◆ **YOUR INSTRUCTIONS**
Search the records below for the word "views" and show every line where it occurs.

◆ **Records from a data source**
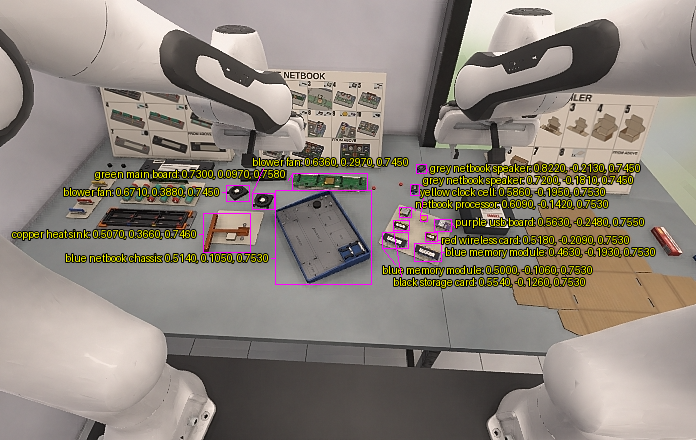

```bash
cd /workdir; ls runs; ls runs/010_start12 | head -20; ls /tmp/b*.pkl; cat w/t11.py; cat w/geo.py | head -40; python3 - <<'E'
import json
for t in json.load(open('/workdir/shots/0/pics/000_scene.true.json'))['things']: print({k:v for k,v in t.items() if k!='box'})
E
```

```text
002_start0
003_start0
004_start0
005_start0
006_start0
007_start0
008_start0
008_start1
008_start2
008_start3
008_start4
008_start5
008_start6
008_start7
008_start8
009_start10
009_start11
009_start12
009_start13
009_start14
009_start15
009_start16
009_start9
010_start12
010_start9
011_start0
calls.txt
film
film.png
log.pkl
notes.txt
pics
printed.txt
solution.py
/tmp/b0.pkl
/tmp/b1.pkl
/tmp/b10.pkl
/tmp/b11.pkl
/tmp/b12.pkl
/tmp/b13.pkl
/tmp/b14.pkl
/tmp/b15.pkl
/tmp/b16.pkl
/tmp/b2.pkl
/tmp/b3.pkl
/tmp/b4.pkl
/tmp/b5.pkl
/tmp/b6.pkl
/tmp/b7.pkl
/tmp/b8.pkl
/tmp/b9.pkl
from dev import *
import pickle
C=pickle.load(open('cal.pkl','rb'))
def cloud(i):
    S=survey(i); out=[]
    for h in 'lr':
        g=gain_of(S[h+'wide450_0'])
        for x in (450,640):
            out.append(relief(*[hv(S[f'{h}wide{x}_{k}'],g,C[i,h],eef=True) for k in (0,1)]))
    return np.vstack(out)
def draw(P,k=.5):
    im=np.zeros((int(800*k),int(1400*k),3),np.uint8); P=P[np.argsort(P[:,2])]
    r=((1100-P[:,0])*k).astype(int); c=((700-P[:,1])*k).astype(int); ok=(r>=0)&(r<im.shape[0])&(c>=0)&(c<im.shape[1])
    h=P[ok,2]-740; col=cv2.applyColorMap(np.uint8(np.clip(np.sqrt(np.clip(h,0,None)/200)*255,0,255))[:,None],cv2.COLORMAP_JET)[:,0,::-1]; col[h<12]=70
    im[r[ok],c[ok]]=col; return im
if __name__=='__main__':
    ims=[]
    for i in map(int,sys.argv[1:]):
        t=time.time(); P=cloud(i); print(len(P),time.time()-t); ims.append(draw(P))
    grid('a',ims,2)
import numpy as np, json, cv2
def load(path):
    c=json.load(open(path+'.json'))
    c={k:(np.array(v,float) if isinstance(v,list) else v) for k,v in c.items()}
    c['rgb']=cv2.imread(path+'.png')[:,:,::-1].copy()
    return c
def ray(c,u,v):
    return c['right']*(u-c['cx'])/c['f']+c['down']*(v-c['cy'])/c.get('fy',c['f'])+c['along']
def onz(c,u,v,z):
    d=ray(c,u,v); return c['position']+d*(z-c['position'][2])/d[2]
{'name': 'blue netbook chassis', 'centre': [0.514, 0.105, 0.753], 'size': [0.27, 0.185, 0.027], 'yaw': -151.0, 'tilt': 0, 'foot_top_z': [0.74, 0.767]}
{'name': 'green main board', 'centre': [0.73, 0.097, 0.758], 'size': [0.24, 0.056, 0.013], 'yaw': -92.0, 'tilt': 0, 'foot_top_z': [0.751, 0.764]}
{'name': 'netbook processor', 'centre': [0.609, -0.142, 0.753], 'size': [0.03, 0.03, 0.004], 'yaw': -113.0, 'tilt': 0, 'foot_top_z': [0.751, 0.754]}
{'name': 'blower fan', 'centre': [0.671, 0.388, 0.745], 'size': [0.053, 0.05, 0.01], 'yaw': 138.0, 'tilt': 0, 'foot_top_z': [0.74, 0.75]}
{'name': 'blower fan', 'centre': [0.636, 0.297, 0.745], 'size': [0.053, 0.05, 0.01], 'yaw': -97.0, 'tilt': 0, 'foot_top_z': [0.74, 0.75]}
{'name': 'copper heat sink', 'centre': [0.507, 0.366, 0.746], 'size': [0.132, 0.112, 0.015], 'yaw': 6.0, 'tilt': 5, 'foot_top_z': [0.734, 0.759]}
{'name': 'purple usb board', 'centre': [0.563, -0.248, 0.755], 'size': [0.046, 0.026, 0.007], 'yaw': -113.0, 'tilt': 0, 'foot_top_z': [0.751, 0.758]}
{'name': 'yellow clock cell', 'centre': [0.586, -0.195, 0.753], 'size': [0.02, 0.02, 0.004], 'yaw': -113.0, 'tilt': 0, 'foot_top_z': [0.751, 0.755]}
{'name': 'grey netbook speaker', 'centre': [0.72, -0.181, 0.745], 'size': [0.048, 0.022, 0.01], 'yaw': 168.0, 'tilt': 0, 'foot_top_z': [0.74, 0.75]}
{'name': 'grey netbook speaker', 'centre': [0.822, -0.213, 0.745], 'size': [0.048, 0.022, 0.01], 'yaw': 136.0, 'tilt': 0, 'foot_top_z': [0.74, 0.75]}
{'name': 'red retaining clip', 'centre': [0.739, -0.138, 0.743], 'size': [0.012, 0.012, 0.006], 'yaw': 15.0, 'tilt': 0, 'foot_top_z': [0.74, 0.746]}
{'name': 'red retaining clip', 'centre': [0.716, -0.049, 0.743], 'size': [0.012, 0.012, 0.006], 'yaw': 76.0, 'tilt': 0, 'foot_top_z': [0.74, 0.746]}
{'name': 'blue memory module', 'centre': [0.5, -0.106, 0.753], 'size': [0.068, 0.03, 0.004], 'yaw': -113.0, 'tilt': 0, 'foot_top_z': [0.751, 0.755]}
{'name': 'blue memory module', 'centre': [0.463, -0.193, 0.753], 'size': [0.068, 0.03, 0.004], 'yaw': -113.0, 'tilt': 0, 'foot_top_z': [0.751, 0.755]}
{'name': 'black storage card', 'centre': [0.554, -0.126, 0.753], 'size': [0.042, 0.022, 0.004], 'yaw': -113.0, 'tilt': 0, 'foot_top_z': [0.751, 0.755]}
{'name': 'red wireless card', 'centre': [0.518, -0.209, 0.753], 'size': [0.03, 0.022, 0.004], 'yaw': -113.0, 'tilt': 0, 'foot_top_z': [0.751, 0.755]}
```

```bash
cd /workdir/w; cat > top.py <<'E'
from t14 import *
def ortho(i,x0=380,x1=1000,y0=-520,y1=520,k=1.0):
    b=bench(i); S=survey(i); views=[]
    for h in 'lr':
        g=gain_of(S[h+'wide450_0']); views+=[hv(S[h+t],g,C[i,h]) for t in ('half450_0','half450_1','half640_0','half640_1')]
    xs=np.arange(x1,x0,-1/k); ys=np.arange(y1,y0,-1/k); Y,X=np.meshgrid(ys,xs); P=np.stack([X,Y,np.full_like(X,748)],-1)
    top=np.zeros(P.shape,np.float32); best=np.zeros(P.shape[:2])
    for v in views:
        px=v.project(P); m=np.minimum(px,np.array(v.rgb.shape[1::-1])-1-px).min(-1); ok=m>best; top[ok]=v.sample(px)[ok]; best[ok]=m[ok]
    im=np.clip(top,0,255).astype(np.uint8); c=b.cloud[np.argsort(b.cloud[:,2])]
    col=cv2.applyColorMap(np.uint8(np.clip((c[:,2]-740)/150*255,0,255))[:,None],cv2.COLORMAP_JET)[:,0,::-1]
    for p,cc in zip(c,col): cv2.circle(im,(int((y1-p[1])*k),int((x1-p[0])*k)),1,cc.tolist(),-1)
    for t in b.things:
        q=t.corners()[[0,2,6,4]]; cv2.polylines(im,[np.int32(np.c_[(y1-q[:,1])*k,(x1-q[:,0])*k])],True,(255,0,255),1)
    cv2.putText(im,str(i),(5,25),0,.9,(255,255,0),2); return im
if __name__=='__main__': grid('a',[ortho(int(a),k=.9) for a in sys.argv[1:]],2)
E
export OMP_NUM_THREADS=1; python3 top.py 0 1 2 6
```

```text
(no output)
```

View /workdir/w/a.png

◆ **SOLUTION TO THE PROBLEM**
    b=bench(i); S=survey(i); views=[]
        g=gain_of(S[h+'wide450_0']); views+=[hv(S[h+t],g,C[i,h]) for t in ('half450_0','half450_1','half640_0','half640_1')]
    for v in views:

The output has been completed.